Showing posts with label polka. Show all posts
Showing posts with label polka. Show all posts

Sunday, June 14, 2009

polka: the final insult





I nearly fell off my roof the other day. Not the roof at my primary home but my summer home in Gilberton. Well, not really my summer home... but my time share. I was up there trying to get my antenna ready for the big day, June 12 th; the day when television reception signals were scrambled. I don’t know about you, but I recommend having the large Australian rabbit ear antenna on the roof. It helps with getting clearer reception for Baywatch.
I had always been reluctant to sign up for cable tv even though cable television was created in Mahanoy City, not far from my summer time share. I refuse to pay for something that I can get for free. It doesn’t matter if it involves television or my love life. It must be my upbringing.
Don’t think that I was never tempted to hook-up with cable television or a satellite dish. I often thought about it. I am envious of cable subscribers who can watch the bulletin board on Comcast Channel 7 or Pottsville Station Channel 15 throughout the day. But luckily through the kindness of friends I have amassed a great bulletin board video library.
I nearly fell off of the roof that day because Mammy yelled up and told me that the Grammy Award Show has stripped Polka of its recognition as music. It was a shock I will never forget. No more awards to a polka band! To add insult to injury, all past polka recipients must return their awards accompanied by a written apology. It was the saddest day of my life since Pluto was stripped of its status as a planet. It brought back memories of the day Jim Thorpe had to return his Olympics medals and then face banishment in Mauch Chunk.
The Polka Industry should have listened to me. I tried to warn them. I was a voice crying out in the wilderness. I told them that the music needed to become hip and relevant. I suggested that twenty per cent of all future polka albums use such terms as ‘ho,’ ‘bizzle,’ ‘big behind,’ 'pimp’ and ‘gettin' jiggy.’ If the vocalists were too prudish to use such terms in english, then they could slip them in songs using Polish or Russian slang. Crude word usage such as 'cichodajka,' 'bljad', and 'dupek' may have helped save the grammy recognition.

I also told them that their dress had to be modernized. I said, “…get more gold chains…. let your underwear show…and for God’s sake,get your noses and eyebrows pierced…” Maybe they should appear in public only wearing their socks, just like the Red Hot Chili Peppers. I told them to dump the upbeat melodies and focus more on pain, despair and death. I told them to get rid of the E-I-E-I-Os and introduce guttural roars, grunts, snarls, and low gurgles. I also told them to get some woman onstage during the next Pierogi Bowl, maybe Mrs.
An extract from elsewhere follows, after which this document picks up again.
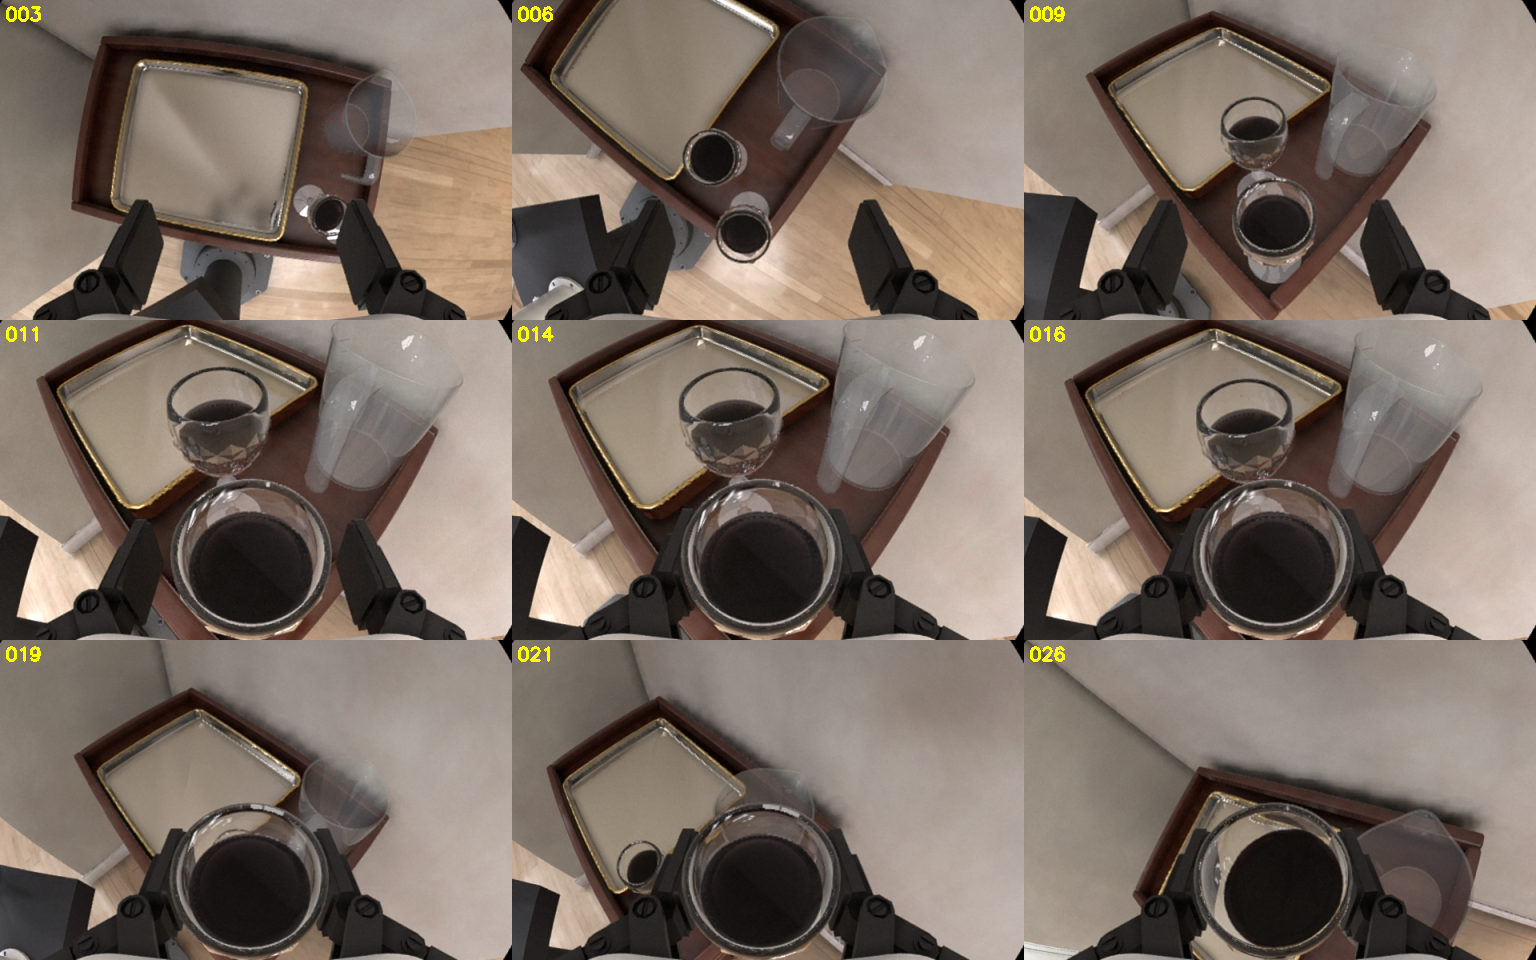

T herself, and have a "wardrobe malfunction," like Janet Jackson had at the Superbowl several years ago. But no one listened to me, not Happy Louie, not Joe Stanky, not even Little Andy himself. Even though this is what the public wants, the polka industry refused to change course, and now the polka industry is finished, worthless as my unused tickets for the Lakewood Roller Coaster.
I carefully got down from the roof and went into the parlor to wait for the government to scramble my television reception from analog into digital. Mammy was scared; she remembered what had happened to our computer when the millennium started. “Will the remote control now adversely affect her pacemaker?” “Will the Prince of Belair still remain fresh?” “Will the same old crap still be on?” We held each other tight and shared a cigarette; waiting for the moment to arrive. “Would the NBC Peacock begin molting, shedding its feathers?” “Would Law and Order have too much Order and not enough Law?” “Will Morley be any Safer?”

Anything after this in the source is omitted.